El Lejano Oeste llega a Sant Feliu de Guíxols

El Espai Carmen Thyssen acoge una muestra con obras dedicadas al Far West

La baronesa Carmen Thyssen, posa junto a la obra de Charles Winar de 1856 «En busca del rastro».
La baronesa Carmen Thyssen, posa junto a la obra de Charles Winar de 1856 «En busca del rastro».

Si hasta ahora El Espai Carmen Thyssen de Sant Feliu de Guíxols había contado con exposiciones con una variedad ecléctica de autores –desde grandes maestros europeos a firmas de peso locales–, la tradicional muestra que se inaugura cada verano este año se centra en una temática aparentemente insólita para nuestros museos y con autores que apenas han podido verse por estos parajes. Indios, vaqueros, caballos y demás iconos del Lejano Oeste son los protagonistas de una exposición con pinturas y esculturas del siglo XIX, además de objetos originales que permiten conocer como era la vida de los indios durante esta etapa de la historia estadounidense mitificada por el séptimo arte.

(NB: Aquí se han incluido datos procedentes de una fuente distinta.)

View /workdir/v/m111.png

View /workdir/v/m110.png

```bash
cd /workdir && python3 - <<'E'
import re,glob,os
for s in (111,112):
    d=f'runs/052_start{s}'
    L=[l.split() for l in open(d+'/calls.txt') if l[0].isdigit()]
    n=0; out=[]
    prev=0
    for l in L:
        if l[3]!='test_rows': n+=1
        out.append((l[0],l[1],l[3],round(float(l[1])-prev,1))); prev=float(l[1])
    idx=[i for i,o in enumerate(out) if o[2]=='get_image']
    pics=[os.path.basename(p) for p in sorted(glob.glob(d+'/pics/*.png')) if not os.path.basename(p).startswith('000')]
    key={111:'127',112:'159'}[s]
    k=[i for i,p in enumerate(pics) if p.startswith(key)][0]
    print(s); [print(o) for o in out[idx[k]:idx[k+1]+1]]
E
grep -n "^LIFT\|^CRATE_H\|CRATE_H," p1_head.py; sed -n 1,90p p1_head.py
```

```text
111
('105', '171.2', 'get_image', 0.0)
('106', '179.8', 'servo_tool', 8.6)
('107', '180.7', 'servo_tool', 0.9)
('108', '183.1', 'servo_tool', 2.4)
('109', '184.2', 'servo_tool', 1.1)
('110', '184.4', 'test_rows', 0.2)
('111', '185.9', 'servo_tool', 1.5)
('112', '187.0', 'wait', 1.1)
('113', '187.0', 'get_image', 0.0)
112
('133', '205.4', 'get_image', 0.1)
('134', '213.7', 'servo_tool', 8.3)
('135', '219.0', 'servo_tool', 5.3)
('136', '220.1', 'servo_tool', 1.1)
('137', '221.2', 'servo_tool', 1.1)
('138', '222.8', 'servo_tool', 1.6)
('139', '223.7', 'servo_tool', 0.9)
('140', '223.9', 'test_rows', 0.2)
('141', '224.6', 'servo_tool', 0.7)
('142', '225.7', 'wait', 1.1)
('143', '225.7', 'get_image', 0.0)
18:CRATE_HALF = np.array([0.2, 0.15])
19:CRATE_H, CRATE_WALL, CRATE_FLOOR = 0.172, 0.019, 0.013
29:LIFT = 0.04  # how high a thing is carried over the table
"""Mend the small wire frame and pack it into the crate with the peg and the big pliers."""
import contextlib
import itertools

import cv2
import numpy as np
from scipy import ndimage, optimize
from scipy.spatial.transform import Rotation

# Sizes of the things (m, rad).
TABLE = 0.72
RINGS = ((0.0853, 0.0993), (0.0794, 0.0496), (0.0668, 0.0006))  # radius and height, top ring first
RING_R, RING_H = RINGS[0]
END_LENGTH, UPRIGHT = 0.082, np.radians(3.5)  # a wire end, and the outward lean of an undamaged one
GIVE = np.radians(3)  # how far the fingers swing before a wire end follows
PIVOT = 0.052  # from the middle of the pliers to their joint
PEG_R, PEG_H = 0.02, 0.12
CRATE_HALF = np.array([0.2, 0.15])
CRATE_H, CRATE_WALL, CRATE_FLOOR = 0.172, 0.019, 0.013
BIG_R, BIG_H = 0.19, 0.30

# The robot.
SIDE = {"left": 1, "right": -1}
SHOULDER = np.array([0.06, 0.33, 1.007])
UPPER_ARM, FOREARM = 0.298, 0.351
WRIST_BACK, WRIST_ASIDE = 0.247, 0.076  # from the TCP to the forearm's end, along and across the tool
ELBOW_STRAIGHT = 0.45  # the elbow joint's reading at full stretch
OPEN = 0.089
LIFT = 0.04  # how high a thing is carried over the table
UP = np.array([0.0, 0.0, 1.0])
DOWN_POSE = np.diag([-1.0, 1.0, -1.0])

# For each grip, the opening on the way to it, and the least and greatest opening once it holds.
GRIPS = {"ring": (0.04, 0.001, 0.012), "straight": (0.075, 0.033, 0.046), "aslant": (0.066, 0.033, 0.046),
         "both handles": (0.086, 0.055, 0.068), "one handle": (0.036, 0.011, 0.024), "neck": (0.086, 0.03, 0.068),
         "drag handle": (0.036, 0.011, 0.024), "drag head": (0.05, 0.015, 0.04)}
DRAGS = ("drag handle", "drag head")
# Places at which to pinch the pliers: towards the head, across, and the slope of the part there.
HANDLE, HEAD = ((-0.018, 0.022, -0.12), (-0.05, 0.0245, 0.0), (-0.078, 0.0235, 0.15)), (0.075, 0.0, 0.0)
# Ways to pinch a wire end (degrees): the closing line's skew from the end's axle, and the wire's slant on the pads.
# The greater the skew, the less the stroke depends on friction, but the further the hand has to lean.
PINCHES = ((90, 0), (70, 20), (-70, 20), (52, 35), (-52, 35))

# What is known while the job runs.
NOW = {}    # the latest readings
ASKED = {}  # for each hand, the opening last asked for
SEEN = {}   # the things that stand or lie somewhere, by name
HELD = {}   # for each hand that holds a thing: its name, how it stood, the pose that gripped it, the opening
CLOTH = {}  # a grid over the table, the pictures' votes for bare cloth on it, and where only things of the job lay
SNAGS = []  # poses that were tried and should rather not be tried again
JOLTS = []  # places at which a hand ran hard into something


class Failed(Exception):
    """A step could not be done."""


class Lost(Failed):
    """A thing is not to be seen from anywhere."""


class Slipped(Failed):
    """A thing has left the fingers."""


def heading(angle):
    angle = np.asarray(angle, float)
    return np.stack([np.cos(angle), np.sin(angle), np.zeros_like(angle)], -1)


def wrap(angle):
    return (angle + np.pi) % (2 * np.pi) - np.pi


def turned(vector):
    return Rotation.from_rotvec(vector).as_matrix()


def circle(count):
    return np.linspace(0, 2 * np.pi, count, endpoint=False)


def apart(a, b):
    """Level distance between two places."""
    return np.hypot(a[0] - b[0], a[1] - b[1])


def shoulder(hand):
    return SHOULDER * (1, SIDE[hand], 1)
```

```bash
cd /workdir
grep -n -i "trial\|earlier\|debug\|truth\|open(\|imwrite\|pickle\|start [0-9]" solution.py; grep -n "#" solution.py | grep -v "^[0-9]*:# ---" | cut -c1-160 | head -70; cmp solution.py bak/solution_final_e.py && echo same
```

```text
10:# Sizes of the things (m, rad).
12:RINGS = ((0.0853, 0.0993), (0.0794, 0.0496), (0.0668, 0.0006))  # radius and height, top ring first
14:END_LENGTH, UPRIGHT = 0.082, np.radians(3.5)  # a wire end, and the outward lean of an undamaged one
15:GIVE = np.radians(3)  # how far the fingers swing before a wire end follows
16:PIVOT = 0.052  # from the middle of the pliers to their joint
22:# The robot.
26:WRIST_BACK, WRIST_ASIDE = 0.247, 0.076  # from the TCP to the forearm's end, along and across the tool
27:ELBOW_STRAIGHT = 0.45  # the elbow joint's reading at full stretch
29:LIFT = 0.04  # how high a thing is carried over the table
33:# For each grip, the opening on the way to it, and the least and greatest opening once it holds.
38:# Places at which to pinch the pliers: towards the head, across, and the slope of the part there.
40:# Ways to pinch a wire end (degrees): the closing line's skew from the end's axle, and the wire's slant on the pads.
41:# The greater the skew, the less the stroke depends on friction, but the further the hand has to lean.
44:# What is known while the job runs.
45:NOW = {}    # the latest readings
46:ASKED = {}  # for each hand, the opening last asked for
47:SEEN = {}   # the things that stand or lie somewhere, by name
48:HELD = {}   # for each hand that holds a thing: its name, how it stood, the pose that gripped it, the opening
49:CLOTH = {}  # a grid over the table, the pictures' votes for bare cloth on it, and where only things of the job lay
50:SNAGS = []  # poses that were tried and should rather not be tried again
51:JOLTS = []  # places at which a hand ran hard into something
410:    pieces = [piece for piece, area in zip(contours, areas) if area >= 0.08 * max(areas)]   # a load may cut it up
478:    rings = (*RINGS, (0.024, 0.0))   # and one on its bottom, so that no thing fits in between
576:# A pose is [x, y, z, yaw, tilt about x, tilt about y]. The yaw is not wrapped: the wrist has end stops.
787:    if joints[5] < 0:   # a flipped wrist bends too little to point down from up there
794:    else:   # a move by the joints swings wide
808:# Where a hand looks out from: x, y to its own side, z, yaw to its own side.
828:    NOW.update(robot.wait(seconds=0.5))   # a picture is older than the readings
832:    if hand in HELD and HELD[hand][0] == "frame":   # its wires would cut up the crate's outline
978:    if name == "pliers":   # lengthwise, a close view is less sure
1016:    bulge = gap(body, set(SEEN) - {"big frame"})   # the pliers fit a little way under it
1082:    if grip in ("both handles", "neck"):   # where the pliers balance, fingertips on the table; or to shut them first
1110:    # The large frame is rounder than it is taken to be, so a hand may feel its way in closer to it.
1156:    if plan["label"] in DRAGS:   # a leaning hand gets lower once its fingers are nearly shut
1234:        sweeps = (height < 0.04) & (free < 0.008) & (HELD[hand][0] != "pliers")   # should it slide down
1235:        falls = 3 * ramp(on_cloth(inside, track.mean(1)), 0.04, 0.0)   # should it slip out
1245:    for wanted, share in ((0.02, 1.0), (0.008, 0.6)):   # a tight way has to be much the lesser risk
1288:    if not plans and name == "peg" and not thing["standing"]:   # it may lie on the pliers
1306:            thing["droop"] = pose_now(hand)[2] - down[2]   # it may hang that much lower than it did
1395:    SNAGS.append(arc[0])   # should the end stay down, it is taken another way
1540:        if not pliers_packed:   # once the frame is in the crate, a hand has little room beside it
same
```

A lo largo del XIX, los artistas norteamericanos no ocultaron su simpatía por la vida en los territorios del Oeste. El objetivo era poder plasmar cómo era la vida y la cultura en aquella zona. Para ello el comisario de la muestra, Miguel Ángel Blanco, ha contado con piezas firmadas por Karl Bodmer, George Catlin, Henry Lewis, Albert Bierstadt, Charles Wimar o Frederick Remington. Todo ello se estructura en ocho ámbitos.

El primero de ellos nos permite conocer cómo fue la exploración del nuevo mundo, cuando desde Florida y Nuevo México, las expediciones españolas trataron de localizar riquezas, además de iniciarse la expansión de las colonias británicas, todo ello con la búsqueda de un nuevo Edén como principal reto.

En el segundo de los espacios se hace evidente la huella del Romanticismo en la manera de plasmar paisajes, como demuestran los pintores de la Escuela de Río Hudson, que se trasladará progresivamente hacia el Oeste continuando la fórmula establecida por Albert Bierstadt.

La vida cotidiana de los indios fue otro de los temas de los pintores presentes en la exposición, algo que hicieron viajando por el Oeste George Catlin y Karl Bodmer durante la segunda mitad del XIX. Vaqueros y soldados tampoco se escaparon del objetivo de los pinceles de autores tan populares como Charles M. Russell y William T. Ranney.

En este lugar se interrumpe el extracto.